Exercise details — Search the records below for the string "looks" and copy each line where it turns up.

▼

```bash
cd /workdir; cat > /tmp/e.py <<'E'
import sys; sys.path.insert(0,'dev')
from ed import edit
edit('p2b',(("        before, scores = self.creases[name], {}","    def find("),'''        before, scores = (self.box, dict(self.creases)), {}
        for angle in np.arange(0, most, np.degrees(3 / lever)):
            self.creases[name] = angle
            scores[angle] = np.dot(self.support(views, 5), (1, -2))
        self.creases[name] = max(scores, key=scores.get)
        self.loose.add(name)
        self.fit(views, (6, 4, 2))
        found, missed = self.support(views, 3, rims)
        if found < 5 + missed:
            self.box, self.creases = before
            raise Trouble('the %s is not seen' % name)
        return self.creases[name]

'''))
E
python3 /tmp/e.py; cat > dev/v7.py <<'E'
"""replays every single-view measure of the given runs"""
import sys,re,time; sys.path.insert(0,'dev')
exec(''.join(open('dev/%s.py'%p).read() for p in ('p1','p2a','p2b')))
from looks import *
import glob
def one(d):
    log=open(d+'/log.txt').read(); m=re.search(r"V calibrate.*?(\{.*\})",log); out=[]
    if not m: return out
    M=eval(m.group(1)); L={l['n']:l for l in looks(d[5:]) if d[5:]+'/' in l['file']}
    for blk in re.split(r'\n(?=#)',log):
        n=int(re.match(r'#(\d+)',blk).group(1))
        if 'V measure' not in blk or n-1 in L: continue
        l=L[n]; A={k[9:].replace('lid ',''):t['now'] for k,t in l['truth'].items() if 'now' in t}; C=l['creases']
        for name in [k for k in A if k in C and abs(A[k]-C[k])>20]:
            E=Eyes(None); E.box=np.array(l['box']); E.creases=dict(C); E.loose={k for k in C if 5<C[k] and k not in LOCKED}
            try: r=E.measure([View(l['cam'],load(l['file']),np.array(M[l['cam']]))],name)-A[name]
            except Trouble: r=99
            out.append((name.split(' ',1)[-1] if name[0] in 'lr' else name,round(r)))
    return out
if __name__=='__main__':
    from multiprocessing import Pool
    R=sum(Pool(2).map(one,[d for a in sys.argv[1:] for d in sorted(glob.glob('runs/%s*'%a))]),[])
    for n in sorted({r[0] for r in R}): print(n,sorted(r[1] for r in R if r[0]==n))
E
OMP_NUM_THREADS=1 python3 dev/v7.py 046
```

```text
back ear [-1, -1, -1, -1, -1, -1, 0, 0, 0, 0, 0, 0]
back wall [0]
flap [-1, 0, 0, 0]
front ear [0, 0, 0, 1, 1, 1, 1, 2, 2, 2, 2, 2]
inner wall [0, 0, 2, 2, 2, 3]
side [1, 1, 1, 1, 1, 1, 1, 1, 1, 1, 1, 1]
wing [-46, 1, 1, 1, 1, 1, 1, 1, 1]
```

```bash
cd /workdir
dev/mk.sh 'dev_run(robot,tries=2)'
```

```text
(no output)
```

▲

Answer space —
from looks import *
    M=eval(m.group(1)); L={l['n']:l for l in looks(d[5:]) if d[5:]+'/' in l['file']}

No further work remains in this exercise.